New cancer research offers a way out of painful effects of chemotherapy

One of the most effective ways of treating cancer today is ‘chemotherapy’. However, chemotherapy attacks cancerous cells as well as other normal cells in the body due to which the condition of a cancer patient worsens for a few days.

Indian researchers have now discovered a technique whose therapy will only attack cancerous cells and not harm the rest of the body’s cells. The micro-RNA developed by researchers from the Banaras Hindu University (BHU) specifically kills cervical cancer cells. The currently available treatments for cervical cancer are chemotherapy and radiotherapy, but it also has an effect on non-cancerous cells, which is quite harmful and toxic. The findings of the study could pave the way for the development of micro-RNA therapy that is not harmful for the treatment of cervical cancer in the future.
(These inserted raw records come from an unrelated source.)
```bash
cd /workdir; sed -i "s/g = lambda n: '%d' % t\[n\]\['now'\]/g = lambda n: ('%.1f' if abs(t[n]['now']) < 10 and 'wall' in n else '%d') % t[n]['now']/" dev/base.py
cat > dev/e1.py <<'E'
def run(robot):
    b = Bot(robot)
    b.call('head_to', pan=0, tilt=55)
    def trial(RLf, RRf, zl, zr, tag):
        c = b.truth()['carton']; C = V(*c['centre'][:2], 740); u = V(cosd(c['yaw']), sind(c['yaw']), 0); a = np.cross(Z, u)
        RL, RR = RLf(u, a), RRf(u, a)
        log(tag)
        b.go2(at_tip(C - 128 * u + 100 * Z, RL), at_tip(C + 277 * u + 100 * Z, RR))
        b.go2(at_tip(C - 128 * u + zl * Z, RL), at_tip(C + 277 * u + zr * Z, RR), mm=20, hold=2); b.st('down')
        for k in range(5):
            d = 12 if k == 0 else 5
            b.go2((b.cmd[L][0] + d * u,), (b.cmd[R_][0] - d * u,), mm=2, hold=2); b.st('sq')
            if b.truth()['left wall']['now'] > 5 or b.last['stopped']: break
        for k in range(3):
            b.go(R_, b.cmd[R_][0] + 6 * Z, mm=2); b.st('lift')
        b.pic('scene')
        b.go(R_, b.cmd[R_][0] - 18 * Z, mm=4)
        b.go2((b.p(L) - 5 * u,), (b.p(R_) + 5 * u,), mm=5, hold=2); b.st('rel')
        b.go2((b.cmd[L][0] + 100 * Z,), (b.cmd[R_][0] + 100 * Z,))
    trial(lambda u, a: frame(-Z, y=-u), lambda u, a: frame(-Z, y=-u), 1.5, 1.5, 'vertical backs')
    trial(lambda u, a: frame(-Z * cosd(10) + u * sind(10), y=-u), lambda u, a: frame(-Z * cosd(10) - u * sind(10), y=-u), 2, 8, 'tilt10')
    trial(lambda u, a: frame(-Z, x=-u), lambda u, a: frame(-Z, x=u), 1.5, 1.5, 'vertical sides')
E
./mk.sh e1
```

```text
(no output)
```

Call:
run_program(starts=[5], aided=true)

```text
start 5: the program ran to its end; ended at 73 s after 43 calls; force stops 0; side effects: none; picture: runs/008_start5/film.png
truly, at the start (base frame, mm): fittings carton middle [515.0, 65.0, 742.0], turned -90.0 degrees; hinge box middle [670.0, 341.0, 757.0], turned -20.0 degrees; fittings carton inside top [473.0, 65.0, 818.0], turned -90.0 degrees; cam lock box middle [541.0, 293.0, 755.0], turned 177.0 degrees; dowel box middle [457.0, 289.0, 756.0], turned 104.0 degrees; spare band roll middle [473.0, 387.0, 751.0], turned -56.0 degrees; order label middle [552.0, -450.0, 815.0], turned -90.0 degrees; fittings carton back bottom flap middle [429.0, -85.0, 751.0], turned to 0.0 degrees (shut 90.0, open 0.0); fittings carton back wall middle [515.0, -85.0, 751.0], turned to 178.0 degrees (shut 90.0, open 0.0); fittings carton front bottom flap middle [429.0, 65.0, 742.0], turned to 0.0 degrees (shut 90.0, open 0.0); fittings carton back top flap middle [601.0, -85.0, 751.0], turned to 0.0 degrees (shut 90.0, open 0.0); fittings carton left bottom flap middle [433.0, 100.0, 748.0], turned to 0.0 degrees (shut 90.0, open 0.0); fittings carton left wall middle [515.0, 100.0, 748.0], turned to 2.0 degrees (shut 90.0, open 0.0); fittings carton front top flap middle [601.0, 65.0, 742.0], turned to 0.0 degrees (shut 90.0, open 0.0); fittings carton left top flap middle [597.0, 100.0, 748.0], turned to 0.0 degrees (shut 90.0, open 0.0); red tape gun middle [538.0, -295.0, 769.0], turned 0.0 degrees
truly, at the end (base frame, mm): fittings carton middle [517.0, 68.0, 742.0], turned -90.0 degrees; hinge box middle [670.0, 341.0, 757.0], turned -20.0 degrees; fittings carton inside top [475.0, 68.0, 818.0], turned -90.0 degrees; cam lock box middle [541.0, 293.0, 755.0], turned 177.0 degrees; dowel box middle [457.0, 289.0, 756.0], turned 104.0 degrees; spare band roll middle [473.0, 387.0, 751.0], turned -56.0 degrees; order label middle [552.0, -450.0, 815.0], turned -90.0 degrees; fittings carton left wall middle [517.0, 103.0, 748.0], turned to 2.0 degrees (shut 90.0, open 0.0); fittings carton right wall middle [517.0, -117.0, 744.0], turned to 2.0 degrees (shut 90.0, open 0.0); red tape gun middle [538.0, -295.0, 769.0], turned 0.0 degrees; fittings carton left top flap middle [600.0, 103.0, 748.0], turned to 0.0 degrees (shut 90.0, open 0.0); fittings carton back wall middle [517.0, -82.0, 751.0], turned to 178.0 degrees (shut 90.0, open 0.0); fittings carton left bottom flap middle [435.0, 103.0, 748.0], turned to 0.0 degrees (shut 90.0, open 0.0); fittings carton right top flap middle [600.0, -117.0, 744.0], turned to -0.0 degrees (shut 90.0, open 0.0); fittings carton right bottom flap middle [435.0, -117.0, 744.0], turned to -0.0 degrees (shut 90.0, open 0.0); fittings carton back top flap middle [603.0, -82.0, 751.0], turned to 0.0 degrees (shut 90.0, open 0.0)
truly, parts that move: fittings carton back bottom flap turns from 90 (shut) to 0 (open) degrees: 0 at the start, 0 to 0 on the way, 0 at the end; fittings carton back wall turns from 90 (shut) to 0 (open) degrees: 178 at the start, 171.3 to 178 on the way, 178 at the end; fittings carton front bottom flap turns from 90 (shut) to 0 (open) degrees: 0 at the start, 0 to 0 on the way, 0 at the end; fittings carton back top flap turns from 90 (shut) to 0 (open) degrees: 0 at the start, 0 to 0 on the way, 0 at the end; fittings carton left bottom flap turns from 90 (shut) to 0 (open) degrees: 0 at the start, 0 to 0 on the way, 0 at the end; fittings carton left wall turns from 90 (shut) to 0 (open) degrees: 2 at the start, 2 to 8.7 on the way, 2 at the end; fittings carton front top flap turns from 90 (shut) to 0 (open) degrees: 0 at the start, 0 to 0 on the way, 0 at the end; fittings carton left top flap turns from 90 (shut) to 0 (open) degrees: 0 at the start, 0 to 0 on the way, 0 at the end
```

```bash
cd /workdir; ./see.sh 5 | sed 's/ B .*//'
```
This micro-RNA has been discovered by a team of researchers from BHU led by Samarendra Kumar Singh, Assistant Professor, School of Biotechnology, Institute of Science, BHU. During the study, Singh and his Ph. D student Garima Singh demonstrated that a human micro-RNA, miR-34a, kills the viral E6 gene, which in turn shuts down an oncogenic cell cycle factor, and kills only cervical cancer cells.

This discovery is of utmost importance in the context of developing a safe and specific therapy in the management of cervical cancer. During the study, the researchers found that no ill-effects were seen on normal or non-cancerous cells.

Upon completion, this study could be important towards developing specific treatment therapies for cervical cancer. The study findings have been published in BMC Cancer, one of the most prestigious journals in the field of cancer. This is the first study to show that miR-34a suppresses cancer cells by regulating the cell cycle.

High-risk human papillomavirus (HPV) is a factor in 99 per cent of cervical cancer cases by weakening the host cell’s multiple tumor suppressors and checkpoint factors. The viral protein also stabilises several oncogenic factors, including an essential cell cycle regulator Cdt2/ DTL which in turn promotes cell transformation and proliferation.